Холод истаивал, то ли сам по себе, то ли хозяин дома успокаивался все же.
— Лада появилась вдруг. Она… просто переступила порог, огляделась и спросила: не передумал ли я? Может ли она рассчитывать, что я приму ее.
Принял.
И… наверное, тогда-то и случилось с домом то, что случилось.
— Она так изменилась, моя девочка. Она стала тонкой, полупрозрачной почти и смотрела так, будто ждала отказа. Оказалось, что она уже просила помощи. У матушки своей, у Береники, но обе… обе сочли, что Ладушка просто капризничает, что… и вправду, на что она жалуется? Разве супруг ее обижает? У нее дом роскошный, нарядов множество великое, слуги и служанки, готовые исполнить любую прихоть. И сам-то супруг ее любит, пылинки сдувает…
Он испустил тяжкий вздох, и Стася вздрогнула, до того тяжелым показался этот вот звук, на который дом откликнулся скрипом да скрежетом.
— Если так смотреть, то ей и вправду жаловаться было не на что. Балы, ассамблеи, вечера… она могла блистать, моя Ладушка…
— Но ей это было не нужно? — тихо спросила Стася.

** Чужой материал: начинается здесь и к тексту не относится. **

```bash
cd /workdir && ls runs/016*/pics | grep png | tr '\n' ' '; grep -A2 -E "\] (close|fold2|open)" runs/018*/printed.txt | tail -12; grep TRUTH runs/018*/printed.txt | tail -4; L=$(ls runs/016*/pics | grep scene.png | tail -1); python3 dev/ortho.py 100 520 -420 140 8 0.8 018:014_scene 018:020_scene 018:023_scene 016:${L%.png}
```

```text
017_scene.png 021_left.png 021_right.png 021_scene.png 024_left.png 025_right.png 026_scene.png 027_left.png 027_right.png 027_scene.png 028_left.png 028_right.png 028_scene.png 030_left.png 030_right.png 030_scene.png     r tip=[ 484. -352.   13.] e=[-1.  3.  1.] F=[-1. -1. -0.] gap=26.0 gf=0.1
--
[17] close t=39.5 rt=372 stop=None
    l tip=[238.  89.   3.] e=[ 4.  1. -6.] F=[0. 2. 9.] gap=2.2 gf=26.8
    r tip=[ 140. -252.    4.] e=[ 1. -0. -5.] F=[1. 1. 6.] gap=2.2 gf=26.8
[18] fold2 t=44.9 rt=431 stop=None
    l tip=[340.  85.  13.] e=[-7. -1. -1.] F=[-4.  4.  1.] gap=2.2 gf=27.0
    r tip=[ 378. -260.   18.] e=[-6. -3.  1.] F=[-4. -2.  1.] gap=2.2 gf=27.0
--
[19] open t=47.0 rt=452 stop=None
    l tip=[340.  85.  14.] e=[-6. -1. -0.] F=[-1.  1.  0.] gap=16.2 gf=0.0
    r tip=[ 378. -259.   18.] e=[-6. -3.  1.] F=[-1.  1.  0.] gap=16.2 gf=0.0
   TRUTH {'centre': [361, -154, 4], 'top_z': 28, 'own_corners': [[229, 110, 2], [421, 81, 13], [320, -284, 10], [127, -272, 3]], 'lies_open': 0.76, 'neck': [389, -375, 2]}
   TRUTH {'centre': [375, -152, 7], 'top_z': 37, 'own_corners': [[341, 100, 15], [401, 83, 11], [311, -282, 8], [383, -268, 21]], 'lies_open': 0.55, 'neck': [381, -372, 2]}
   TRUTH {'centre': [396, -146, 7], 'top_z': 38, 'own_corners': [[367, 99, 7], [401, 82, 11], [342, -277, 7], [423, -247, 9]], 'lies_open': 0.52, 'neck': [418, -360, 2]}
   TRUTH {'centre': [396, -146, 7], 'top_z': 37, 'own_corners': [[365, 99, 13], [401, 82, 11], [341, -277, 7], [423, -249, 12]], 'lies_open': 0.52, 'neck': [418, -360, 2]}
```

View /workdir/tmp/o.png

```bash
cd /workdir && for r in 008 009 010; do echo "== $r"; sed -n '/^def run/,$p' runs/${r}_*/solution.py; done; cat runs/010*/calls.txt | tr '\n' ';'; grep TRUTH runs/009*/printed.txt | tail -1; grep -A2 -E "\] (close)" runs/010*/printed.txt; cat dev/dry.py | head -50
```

— Именно, — на лице Евдокима Афанасьевича появилась болезненная улыбка. — Ей это было совершенно не нужно. Ей хотелось заниматься делом, наукой, но… разве пристало княгине размениваться на подобные глупости? Да и сама по себе наука, когда дело доходит до испытаний, занятие небезопасное. И ее вытеснили. Понемногу. Полегоньку… она пыталась с ним говорить, но ее не слышали.
Стася кивнула. С мужчинами часто случается такое, что они слушают, но не слышат, думая, будто им-то всяко лучше известно, как оно правильно жить.